Tag: fiction

  • Damsel by Eliana K. Arnold

    The rite has existed for as long as anyone can remember. When the king dies, his son the prince must venture out into the gray lands, slay a fence dragon, and rescue a damsel to be his bride. This is the way things have always been.

    When Ama wakes in the arms of Prince Emory, she knows none of this. She has no memory of what came before she was captured by the dragon or what horrors she faced in its lair. She knows only this handsome young man, the story he tells of her rescue, and her destiny of sitting on a throne beside him. It’s all like a dream, like something from a fairy tale. 

    As Ama follows Emory to the kingdom of Harding, however, she discovers that not all is as it seems.

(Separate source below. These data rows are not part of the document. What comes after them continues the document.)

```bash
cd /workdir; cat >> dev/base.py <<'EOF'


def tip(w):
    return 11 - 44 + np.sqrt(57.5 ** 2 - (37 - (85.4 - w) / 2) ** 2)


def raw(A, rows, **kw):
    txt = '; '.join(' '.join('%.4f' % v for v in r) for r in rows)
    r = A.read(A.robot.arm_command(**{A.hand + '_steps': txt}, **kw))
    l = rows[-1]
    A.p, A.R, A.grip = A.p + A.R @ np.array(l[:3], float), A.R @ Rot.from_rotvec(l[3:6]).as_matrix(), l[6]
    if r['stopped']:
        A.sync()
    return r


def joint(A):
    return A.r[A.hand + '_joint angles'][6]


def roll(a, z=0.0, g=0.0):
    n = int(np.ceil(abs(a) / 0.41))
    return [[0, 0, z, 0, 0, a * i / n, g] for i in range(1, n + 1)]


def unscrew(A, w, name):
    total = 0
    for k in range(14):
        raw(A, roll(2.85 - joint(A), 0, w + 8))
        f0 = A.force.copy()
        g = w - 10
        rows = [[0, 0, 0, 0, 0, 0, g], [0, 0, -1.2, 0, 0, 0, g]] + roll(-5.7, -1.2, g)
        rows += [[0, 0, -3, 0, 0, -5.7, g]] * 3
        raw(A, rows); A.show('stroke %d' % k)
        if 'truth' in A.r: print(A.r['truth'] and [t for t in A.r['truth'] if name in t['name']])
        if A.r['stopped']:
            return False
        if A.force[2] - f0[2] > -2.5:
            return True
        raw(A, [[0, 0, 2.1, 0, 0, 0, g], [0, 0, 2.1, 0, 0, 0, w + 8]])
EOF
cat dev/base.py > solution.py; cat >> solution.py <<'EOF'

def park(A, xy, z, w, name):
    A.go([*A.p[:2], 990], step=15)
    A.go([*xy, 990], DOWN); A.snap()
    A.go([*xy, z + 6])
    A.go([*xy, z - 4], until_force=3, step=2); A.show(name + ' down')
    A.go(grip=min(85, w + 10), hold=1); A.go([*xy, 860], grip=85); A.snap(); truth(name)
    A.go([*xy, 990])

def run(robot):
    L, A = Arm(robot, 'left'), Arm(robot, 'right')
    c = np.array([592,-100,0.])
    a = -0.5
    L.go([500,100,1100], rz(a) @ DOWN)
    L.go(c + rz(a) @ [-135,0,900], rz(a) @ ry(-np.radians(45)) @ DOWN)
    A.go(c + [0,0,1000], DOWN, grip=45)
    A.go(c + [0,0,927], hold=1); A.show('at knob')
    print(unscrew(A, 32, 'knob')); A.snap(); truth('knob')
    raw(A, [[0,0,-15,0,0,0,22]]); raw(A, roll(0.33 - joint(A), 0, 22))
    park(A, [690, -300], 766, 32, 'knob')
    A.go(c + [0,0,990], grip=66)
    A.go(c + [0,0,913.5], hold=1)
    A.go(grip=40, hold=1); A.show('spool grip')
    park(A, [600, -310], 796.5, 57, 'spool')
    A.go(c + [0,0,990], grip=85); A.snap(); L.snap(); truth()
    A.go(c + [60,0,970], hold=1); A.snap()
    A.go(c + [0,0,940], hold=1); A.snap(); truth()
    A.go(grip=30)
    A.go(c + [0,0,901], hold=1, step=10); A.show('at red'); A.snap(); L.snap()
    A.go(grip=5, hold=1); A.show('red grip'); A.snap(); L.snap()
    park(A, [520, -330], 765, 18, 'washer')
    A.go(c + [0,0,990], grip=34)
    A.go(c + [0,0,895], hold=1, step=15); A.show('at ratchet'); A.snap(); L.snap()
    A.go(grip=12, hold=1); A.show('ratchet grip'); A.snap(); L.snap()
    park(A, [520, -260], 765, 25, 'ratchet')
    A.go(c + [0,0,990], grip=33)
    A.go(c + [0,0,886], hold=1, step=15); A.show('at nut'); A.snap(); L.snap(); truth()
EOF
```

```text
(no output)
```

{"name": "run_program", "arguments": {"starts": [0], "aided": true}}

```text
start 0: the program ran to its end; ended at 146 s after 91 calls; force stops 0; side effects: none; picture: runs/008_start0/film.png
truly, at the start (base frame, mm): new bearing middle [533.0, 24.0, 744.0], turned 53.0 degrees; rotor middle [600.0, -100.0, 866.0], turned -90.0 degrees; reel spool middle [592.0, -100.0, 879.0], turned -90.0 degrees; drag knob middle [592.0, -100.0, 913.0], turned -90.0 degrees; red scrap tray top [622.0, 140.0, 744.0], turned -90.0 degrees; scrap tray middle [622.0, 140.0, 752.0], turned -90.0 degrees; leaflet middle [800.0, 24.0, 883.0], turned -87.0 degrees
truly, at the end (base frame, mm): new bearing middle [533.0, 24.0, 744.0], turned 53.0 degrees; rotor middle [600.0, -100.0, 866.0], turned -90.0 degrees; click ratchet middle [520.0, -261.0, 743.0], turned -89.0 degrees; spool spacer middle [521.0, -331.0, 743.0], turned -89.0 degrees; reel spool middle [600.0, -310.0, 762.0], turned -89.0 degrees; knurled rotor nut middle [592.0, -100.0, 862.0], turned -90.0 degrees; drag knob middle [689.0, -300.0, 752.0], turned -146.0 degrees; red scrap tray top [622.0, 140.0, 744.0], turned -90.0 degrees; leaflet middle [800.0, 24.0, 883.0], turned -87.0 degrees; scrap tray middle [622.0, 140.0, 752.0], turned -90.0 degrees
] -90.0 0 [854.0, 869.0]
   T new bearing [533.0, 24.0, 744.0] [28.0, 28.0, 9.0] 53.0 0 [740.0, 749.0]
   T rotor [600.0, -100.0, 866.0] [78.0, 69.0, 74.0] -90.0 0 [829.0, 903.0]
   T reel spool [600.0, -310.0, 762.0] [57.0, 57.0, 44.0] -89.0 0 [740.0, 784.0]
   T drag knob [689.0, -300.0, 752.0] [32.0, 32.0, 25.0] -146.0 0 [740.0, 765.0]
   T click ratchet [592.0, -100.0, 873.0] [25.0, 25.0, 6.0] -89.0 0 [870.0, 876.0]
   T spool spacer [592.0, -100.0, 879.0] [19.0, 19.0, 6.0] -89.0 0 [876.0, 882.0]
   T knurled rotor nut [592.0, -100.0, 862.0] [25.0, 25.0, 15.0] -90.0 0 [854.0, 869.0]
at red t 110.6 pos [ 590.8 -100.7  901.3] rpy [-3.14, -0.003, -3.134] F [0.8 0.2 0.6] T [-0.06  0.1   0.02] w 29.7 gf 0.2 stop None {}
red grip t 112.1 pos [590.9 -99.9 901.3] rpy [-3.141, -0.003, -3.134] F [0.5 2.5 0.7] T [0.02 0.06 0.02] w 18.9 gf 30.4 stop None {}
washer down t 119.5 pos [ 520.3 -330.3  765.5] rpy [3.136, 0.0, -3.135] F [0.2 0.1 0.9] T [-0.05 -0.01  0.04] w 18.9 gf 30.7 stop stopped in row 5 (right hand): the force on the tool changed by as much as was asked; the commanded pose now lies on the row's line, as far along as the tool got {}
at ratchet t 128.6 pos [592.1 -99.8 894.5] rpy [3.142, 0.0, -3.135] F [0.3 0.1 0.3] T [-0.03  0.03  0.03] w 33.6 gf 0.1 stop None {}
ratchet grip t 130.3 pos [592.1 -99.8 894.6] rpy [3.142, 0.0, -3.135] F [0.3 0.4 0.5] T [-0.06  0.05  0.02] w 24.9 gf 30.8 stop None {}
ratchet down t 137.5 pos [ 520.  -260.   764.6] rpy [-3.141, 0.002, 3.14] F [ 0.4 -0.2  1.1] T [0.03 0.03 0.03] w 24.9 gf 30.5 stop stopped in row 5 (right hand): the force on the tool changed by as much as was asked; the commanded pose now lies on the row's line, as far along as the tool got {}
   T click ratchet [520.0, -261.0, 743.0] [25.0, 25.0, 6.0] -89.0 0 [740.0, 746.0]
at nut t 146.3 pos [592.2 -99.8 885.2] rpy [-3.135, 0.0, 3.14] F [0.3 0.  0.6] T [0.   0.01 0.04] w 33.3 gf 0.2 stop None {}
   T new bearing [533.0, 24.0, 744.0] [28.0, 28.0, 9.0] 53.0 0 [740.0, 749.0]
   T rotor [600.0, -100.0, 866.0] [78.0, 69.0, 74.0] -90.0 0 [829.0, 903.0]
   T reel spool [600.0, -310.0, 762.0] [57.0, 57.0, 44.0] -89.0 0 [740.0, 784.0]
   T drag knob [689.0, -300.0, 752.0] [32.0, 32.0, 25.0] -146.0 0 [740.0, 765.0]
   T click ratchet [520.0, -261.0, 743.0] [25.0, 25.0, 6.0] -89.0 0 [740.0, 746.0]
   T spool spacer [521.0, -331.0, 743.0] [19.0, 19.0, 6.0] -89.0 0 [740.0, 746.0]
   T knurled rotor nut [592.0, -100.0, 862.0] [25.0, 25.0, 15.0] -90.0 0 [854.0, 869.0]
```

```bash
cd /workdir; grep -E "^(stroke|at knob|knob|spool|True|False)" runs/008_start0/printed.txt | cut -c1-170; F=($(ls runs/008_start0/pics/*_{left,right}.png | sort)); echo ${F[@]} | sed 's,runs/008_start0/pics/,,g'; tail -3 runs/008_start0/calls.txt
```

There is more to the legends of the dragons  and the damsels than anyone knows, and the greatest threats may not be behind her, but around her, now, and closing in.

    This is another one I picked up at Dandelion Bookshop during my trip to the Chicago area over the summer and if I read a new book before putting it on my to-be-read shelf, then I technically haven’t bought too many books. Right? Right?!

    Also, I was on vacation so of course I had to buy some fun vacation books. Not that memoirs and nonfiction books about psychology, religion, and trauma (and religious trauma) can’t be fun. But they usually don’t have dragons. 

    Damsel by Eliana K. Arnold has a dragon. It is, however, decidedly not fun, as I discovered. After reading the first few chapters, I texted my friend (the wonderful owner of Dandelion Bookshop who has a magical talent for recommending good books) that I was LOVING the book—it’s very beautifully written and full of emotion with a great tone and vivid characters. My friend texted back that she loved the book too even though it wasn’t the kind of book she usually liked. 

    That confused me since it seemed like a fun, girl-power, turn-the-narrative-on-its-head kind of YA fantasy book, and who doesn’t like that kind of book? Plus my friend writes and reads tons of MG/YA, so it’s not outside her genre. 

    But then I kept reading. And it was all those things it seemed to be in the beginning, but just, like, the death metal equivalent of a fun, girl-power, YA fantasy book. It got dark. So dark. But also a good kind of dark, the page-turning, makes you think, kind of dark.

    I found myself wanting relief throughout the book though. I wanted just one thing to go well for Ama, one thing to be soft about her life in the castle, one person to be kind, one obstacle she didn’t have to overcome all on her own. I wanted a joke. I can write some dark things, but darned if they aren’t also funny. I don’t think I could read my own work if I hadn’t made it funny. Maybe I’m emotionally avoidant? Uncomfortable with strong feelings? Unable to tolerate conflict and discomfort? Yes, yes, and yes. 

    Damsel also felt angry, but productively angry, which I thought about for a while: anger as productive, not destructive. I hate being angry and I hate when other people are angry. It makes me feel uncomfortable. (I am the cliched peace-keeper middle child.) I’m afraid of anger’s tendency to be dysregulated. But productive? Yeah, I guess I could see that. And I could see how that could be good. Isn’t anger a release? Maybe that is the book’s relief that I was missing because of my deep-seated avoidance of anger.

    Raised in traditional Christianity, anger was not encouraged. You were supposed to forgive. Only the Old Testament God got to be angry and even God’s anger tended to be glossed over with the razzle dazzle misdirection of the Gospels. Even in mental health spaces, forgiveness is often set forward as a goal, or proof, of healing.

    What is the relationship between forgiveness and anger? Where does productivity fit into that relationship? Does forgiveness heal anger? Does engaging anger lead to forgiveness? What happens when forgiveness is an avoidance of anger? Can you truly forgive if you don’t get angry? Does anger ever go away? Can it be avoided? If so, how many jokes, exactly, does that take? It can be a healthy option to neither get angry nor forgive and just make jokes about things. Right? Right?! 

    The quote I loved from the book actually has nothing to do with anger or darkness. It has to do with creation: “Where did these things come from? Her past? Her dreams? It felt, as she worked the glass and the fire, that she was doing more than making objects. It was as if she was forming her very self out of the flames and hot soft glass. She was, Ama thought, realizing herself—that is to say, as she worked with the glass, she was making her very self more real.” (pg 252)

    As a writer, there’s an obvious connection between making yourself as you make your art. Writing makes inner things into physical words and pages. I think about forgiveness and anger and darkness and how they’re inner things, but also interpersonal things. How do we make inner things physical through our actions with other people and how do those actions then make ourselves? How do darkness and anger correlate with—support, even—creation?